Title | SpaceX Deploys Broadband Test Satellites, Fails to Catch Entire Fairing | |
Date | Friday February 23 2018, @03:28AM | |
Author | martyb | |
Topic | ||
from the how-about-a-game-of-ra^Hocket-ball? dept. |
SpaceX has launched the Paz satellite for a Spanish company using a Falcon 9 rocket, which also carried two secondary payloads: Microsat-2a and Microsat-2b. These are intended to test technologies needed to provide broadband Internet access from orbit:
SpaceX launched again on Thursday - this time to put a Spanish radar satellite above the Earth.
But there was a lot of interest also in the mission's secondary payloads - a couple of spacecraft the Californian rocket company will use to trial the delivery of broadband from orbit. SpaceX has big plans in this area. By sometime in the mid-2020s, it hopes to be operating more than 4,000 such satellites, linking every corner of Earth to the internet.
SpaceX projections show that the company expects its "Starlink" Internet service to have 40 million subscribers and $30 billion in revenue by 2025.
SpaceX also attempted to recover the $6 million payload fairing (nose cone) of the rocket using a specially-built "catcher's mitt" net boat called "Mr. Steven":
After launching its Falcon 9 rocket from California this morning, SpaceX used a giant net to try to recover the rocket's nose cone as it fell down in the Pacific Ocean. The first-time experiment failed, however: one of the pieces of the nose cone missed the net, which was attached to a ship, and landed intact on the sea surface instead.
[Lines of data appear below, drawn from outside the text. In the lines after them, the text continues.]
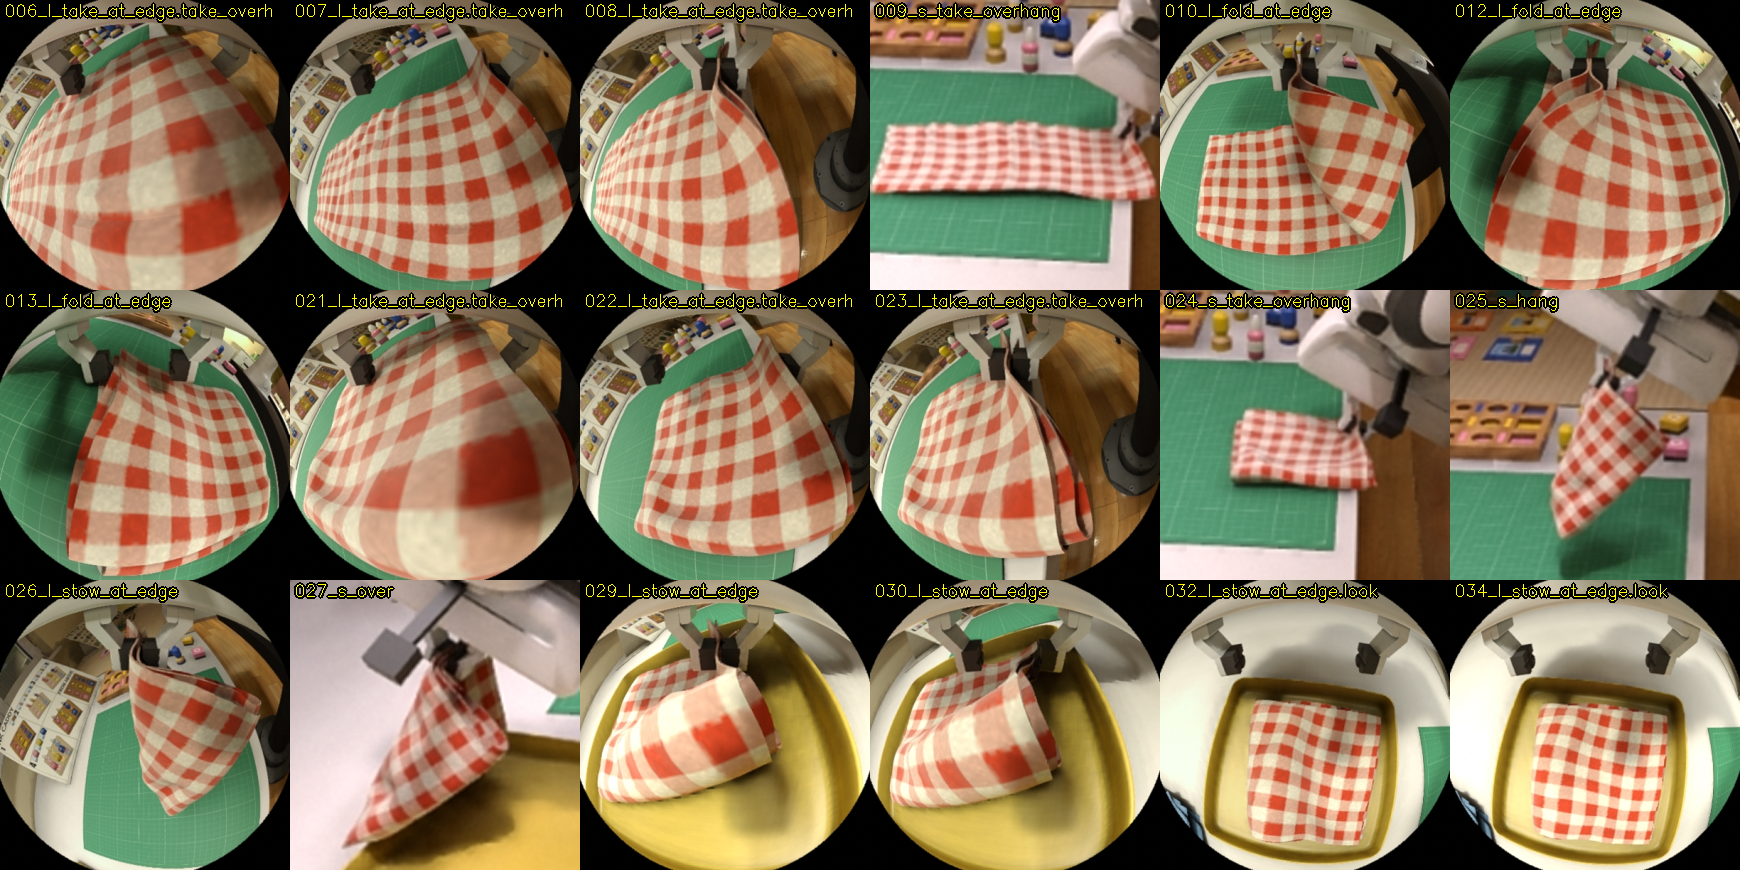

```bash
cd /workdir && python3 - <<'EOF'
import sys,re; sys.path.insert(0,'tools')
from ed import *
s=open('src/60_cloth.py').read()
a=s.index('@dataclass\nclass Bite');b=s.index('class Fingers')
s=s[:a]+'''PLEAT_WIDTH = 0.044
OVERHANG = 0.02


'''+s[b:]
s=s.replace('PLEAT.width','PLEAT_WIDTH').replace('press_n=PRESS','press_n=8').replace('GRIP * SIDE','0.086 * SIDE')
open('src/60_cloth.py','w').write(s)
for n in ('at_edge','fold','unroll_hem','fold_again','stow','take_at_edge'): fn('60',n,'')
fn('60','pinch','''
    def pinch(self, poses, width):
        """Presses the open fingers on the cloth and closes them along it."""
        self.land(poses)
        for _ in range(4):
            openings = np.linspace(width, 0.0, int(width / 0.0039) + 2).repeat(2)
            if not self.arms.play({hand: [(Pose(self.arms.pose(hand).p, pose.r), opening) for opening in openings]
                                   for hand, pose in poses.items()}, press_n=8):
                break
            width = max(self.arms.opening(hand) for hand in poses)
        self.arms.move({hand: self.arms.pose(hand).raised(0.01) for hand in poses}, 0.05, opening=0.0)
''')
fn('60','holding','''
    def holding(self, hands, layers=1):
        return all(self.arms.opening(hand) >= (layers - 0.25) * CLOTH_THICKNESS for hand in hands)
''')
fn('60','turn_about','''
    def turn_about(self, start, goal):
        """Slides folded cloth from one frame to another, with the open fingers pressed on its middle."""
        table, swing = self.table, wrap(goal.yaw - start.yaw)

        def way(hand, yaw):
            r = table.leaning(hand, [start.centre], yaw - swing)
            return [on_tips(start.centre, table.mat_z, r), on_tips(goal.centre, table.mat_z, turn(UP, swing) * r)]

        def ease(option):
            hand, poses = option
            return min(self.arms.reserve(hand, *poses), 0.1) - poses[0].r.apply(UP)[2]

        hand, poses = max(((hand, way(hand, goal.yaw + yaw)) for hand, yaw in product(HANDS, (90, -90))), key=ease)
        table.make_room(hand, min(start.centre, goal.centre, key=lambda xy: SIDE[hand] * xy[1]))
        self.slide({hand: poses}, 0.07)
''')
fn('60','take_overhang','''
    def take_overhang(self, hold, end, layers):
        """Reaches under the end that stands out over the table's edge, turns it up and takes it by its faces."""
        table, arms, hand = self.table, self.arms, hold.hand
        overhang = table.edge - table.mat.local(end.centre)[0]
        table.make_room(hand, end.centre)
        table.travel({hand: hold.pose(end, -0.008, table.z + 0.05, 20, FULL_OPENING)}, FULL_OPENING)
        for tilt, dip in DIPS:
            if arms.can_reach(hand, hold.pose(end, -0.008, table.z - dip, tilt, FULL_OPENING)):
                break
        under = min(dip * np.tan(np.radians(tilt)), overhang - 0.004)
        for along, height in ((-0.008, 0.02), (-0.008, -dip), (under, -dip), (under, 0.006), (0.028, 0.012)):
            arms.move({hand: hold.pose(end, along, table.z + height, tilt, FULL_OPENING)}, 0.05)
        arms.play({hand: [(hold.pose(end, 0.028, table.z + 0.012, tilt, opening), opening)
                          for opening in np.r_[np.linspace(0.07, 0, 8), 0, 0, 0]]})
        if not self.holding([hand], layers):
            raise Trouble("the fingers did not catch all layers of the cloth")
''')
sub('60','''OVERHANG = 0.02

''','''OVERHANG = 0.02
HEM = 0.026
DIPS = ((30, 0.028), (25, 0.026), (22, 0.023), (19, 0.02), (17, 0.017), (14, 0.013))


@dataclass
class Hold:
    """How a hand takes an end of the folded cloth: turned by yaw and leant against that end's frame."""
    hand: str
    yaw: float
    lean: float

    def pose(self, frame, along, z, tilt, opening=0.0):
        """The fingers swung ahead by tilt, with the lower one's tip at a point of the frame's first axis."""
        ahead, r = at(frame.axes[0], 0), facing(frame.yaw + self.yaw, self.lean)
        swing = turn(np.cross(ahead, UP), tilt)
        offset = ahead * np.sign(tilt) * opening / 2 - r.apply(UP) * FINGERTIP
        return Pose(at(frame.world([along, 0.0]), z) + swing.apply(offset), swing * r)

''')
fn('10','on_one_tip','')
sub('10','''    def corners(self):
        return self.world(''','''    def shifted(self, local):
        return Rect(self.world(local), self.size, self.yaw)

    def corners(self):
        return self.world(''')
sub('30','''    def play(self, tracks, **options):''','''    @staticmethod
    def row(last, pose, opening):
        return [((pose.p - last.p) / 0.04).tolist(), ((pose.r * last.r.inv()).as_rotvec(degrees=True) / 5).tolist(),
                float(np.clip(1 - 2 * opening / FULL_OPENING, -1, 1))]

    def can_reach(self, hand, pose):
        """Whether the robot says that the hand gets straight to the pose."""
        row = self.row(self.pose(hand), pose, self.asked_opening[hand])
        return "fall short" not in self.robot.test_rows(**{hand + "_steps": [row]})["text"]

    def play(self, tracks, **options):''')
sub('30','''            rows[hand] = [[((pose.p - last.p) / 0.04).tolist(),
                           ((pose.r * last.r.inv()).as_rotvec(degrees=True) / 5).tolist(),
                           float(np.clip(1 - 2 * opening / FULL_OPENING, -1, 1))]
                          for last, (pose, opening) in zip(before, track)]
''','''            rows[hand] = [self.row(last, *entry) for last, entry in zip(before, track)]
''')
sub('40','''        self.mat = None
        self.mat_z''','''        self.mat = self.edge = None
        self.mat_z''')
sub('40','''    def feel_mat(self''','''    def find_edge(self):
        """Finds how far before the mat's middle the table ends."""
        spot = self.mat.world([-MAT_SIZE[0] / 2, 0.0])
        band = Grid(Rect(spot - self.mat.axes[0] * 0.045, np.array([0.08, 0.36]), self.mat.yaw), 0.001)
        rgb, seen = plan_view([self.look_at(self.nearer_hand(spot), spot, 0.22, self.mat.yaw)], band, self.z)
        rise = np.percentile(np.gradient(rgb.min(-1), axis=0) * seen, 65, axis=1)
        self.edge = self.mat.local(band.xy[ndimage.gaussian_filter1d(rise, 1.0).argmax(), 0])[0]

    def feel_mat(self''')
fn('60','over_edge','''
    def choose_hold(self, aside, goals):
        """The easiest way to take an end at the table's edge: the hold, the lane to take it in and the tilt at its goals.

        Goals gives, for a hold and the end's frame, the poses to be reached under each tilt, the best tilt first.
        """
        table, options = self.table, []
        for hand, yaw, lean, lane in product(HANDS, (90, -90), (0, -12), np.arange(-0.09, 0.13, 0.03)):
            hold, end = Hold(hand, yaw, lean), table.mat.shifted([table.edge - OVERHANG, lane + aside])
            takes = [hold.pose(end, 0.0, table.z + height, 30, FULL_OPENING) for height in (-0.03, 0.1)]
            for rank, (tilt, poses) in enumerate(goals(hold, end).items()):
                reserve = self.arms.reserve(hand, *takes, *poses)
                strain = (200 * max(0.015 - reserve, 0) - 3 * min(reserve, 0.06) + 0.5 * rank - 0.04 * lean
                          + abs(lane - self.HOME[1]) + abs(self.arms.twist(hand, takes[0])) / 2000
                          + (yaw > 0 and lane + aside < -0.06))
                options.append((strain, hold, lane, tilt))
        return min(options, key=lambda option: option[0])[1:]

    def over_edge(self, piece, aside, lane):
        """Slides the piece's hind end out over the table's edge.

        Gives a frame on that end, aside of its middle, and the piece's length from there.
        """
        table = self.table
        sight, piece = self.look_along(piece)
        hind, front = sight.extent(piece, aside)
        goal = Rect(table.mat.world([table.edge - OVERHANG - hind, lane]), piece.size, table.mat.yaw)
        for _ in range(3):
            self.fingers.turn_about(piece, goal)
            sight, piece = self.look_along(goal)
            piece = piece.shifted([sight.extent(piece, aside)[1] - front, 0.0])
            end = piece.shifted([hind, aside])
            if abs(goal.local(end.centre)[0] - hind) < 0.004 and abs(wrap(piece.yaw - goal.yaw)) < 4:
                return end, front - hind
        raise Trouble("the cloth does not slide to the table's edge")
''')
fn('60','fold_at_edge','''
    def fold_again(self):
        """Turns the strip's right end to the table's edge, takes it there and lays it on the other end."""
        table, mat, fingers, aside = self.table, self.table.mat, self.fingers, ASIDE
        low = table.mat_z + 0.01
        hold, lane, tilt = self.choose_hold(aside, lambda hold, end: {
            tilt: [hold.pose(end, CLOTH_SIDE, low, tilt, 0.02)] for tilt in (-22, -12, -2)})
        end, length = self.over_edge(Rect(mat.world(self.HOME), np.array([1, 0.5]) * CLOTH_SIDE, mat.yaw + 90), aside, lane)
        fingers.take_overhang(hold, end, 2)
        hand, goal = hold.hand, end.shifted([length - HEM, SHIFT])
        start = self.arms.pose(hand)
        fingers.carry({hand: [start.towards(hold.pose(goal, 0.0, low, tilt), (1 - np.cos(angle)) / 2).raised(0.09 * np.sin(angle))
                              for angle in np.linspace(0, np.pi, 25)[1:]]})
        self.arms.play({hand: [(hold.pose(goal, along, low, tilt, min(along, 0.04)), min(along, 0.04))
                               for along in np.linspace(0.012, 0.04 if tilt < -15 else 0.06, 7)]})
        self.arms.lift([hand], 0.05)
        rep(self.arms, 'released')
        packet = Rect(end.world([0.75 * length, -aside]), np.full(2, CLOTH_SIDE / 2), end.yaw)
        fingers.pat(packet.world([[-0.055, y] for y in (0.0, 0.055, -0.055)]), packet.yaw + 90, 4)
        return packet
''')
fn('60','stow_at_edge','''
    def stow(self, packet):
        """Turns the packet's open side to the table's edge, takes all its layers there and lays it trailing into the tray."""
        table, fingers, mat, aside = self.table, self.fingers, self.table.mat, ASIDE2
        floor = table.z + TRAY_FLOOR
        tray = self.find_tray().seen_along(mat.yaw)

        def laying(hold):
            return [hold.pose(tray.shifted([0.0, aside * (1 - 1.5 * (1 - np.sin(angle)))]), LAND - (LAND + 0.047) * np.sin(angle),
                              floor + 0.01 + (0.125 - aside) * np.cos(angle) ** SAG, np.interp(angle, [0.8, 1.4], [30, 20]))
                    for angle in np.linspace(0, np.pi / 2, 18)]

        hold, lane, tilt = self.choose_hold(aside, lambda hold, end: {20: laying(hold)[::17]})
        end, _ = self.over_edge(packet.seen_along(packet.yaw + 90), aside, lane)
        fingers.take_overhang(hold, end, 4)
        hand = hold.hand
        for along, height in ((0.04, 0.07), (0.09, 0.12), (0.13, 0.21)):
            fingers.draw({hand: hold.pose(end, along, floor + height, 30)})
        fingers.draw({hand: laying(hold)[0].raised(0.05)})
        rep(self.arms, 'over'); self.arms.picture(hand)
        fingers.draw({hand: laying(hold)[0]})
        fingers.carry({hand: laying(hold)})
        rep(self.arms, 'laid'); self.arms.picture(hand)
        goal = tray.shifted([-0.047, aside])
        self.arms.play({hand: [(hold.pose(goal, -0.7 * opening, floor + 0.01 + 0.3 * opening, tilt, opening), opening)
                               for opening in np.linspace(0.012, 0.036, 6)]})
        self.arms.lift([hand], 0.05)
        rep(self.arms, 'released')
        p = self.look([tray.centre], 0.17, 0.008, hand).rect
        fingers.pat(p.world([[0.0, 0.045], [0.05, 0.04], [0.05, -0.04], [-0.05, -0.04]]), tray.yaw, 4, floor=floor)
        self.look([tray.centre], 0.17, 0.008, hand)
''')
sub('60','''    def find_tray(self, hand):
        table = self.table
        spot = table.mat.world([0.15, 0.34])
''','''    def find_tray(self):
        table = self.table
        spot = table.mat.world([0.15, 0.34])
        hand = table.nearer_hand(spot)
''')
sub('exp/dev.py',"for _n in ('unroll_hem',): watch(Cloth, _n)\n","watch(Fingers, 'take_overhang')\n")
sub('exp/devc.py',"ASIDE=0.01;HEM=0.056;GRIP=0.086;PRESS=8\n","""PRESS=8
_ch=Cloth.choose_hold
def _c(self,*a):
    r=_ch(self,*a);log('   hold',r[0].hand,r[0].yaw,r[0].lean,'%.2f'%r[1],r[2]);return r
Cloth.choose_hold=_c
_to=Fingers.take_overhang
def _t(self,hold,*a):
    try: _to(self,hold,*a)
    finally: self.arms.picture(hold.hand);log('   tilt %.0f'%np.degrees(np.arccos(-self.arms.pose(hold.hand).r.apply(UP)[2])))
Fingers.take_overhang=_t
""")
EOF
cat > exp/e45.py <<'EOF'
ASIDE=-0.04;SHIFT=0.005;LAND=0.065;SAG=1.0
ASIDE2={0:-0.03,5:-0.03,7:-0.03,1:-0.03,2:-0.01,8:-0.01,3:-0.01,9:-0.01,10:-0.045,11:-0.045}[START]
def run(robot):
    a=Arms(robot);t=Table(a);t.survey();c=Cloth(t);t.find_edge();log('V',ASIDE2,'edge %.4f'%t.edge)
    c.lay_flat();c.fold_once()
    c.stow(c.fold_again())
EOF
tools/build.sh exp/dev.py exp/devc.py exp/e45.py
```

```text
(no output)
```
[...] A typical rocket fairing doesn't have any onboard engines, however. So SpaceX has equipped its latest nose cone with a guidance system and thrusters, tiny engines that help guide the pieces through the atmosphere when they break away from the rocket. Then, as the pieces descend, they deploy thin parachute-like structures known as parafoils to slow their fall. Down at the surface, a SpaceX boat named Mr. Steven (a random name, Musk said) attempts to catch one of the fairing pieces with a giant net attached to large claw-like appendages.
SpaceX has been able to land its fairings in the ocean before, but this was the first time the company deployed Mr. Steven to catch one of the pieces. Musk noted that a fairing half missed the boat by a few hundred meters. However, the company should be able to fix the problem by making the parafoils bigger, he said.